En 1911, lors d’une expédition dans les vallées sèches de McMurdo en Antarctique, le géologue Thomas Griffith Taylor a découvert quelque chose d’étrange: un glacier jaillissant de l’eau rouge sang.
Des décennies plus tard, les chercheurs ont compris que cette cascade devait sa teinte brillante à l’oxyde de fer — essentiellement à la rouille. Mais ils ne savaient pas exactement d’où provenait le ruisseau rouge. En 2015, une équipe de scientifiques a émis l’hypothèse qu’il existait un système de cours d’eau souterrains remplis d’eau saumâtre traversant la glace, rapporte Rachel Feltman pour Popular Science. Maintenant, dans une étude de suivi publiée la semaine dernière dans le Journal of Glaciology, l’équipe a cartographié les entrailles du glacier Taylor, montrant le chemin que l’eau emprunte pour atteindre Blood Falls et de nombreuses autres caractéristiques inhabituelles sous la glace.

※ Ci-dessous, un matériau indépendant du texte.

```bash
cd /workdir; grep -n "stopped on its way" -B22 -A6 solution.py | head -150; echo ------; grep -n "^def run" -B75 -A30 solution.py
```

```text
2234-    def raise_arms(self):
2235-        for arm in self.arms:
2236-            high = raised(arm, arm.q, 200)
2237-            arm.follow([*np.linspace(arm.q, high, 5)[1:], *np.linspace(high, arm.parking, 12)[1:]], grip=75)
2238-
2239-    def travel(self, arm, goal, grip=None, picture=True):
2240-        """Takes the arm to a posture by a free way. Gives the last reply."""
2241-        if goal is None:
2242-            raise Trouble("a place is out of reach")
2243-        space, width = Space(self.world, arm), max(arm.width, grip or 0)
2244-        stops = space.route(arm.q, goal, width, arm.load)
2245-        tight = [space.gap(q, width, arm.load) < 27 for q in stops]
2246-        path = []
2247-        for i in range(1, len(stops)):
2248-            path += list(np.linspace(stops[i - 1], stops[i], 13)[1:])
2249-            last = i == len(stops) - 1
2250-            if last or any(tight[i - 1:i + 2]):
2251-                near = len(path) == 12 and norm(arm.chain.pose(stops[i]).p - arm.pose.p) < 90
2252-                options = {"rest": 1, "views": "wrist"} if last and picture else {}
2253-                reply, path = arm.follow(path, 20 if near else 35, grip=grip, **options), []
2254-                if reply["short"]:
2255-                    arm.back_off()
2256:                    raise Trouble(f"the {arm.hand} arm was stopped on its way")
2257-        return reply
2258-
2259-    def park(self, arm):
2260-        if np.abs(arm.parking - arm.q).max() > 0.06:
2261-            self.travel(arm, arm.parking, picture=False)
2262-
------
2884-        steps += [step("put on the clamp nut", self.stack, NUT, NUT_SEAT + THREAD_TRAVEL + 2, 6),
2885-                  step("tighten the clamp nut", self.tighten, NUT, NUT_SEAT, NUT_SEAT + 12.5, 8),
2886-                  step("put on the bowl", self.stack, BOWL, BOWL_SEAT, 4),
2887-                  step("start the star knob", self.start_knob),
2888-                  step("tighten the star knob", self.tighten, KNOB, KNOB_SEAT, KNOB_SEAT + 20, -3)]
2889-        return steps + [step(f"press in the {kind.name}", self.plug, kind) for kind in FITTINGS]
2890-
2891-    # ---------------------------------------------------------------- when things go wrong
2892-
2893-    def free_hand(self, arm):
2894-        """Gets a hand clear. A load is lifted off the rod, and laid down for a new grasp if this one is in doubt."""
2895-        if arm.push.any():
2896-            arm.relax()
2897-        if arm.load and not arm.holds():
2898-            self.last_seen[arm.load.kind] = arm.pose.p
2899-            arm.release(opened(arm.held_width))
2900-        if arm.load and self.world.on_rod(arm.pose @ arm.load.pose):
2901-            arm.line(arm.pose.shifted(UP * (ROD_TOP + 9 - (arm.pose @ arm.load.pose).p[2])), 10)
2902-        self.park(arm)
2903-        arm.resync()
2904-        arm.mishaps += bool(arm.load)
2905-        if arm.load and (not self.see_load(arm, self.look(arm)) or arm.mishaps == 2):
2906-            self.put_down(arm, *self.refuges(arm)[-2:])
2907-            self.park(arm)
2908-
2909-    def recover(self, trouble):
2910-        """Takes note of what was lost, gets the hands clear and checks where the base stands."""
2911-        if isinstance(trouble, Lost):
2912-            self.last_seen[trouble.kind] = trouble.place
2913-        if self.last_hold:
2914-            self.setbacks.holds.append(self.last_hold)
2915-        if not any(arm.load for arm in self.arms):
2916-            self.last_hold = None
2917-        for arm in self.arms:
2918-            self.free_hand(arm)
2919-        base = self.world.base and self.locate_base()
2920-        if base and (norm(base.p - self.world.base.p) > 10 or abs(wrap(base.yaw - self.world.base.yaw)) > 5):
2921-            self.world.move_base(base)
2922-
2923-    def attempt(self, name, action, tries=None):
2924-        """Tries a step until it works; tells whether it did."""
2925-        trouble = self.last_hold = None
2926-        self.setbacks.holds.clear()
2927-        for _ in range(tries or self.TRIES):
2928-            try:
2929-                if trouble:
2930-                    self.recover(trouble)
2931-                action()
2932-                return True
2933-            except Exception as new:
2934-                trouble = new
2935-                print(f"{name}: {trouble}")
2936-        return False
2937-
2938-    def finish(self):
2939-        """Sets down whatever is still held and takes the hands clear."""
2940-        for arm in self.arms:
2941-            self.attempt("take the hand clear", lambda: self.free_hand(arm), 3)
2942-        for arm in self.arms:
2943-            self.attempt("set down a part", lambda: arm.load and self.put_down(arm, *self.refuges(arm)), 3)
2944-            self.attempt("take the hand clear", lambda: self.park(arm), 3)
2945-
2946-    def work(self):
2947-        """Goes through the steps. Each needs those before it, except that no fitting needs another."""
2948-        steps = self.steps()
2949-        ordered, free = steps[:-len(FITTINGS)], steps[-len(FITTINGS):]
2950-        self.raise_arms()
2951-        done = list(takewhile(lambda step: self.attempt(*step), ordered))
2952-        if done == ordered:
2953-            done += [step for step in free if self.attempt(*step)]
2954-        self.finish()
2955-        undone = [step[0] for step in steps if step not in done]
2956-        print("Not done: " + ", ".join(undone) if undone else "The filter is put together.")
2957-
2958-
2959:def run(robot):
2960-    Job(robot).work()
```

Les chercheurs ont suivi le trajet de l’eau saumâtre sous la glace en utilisant un son d’écho radio, qui ressemble un peu à la façon dont une chauve-souris émet des clics ou des grincements pour naviguer et trouver de la nourriture dans l’obscurité. Les chercheurs ont fait rebondir de courtes ondes radio dans le glacier. Les vagues ont rebondi de la glace et de l’eau à différentes vitesses créant une carte des cours d’eau et des réservoirs salés. Des recherches antérieures suggèrent que l’eau pourrait avoir été piégée sous la glace pendant 1 million d’années — une partie d’un lac salé qui était recouvert par le glacier.
Ils ont pu retracer l’eau qui alimente les chutes de sang d’un réservoir dans le glacier le long d’un chemin de 300 pieds. Parfois, des fissures à l’intérieur du glacier s’ouvrent, permettant à l’eau salée et riche en fer de s’écouler à travers les crevasses des zones de pression plus élevée à plus basse pression et de se frayer un chemin vers les chutes. Lorsque l’eau frappe l’air libre, le fer dans l’eau réagit avec l’oxygène, produisant le pigment rouge sang.
« Nous savions qu’il y avait un écoulement de saumure créant les chutes, et que le document de 2015 vérifiait à peu près que l’eau salée provenait de sous le glacier”, explique Jessica Badgeley, auteure principale de l’étude à Feltman. « Le mystère qui restait était le lien entre cette source et l’écoulement. C’est une caractéristique inhabituelle, et il y a très peu de choses comme ça. Il n’était donc pas évident de savoir comment vous avez fait remonter la saumure sous le glacier à la surface. »
Les chercheurs ont également utilisé un gadget appelé un trou de glace pour s’enfouir à travers le glacier jusqu’au réservoir sous la glace pour s’assurer que leurs lectures étaient correctes, rapporte Feltman.
Encore plus intrigant est le fait que de l’eau liquide peut exister à l’intérieur et sous le glacier gelé. Comme l’explique la glaciologue Erin Pettit de l’Université d’Alaska à Fairbanks dans un communiqué de presse: « Bien que cela semble contre-intuitif, l’eau libère de la chaleur lorsqu’elle gèle, et cette chaleur réchauffe la glace plus froide environnante.”Dans le froid intense sous le glacier, suffisamment de saumure gèle pour libérer suffisamment de chaleur pour garder le reste de la saumure liquide. Elle souligne également que le sel dans l’eau abaisse son point de congélation, ce qui contribue également à le garder liquide. « Le glacier Taylor est maintenant le glacier le plus froid connu à avoir de l’eau qui coule constamment”, dit-elle.
Cela a des implications sur le mouvement des glaciers à mesure que le changement climatique progresse. Badgeley dit à Feltman que la plupart des glaciers dont la température est inférieure à zéro étaient supposés ne pas avoir d’eau courante. Maintenant, en raison de cette recherche, certains des modèles de l’activité de ces glaciers doivent être revisités. Cela suggère également que lorsque les glaciers se réchauffent, de l’eau pourrait s’écouler à l’intérieur et sous davantage de glaciers, imitant chacun de leurs mouvements.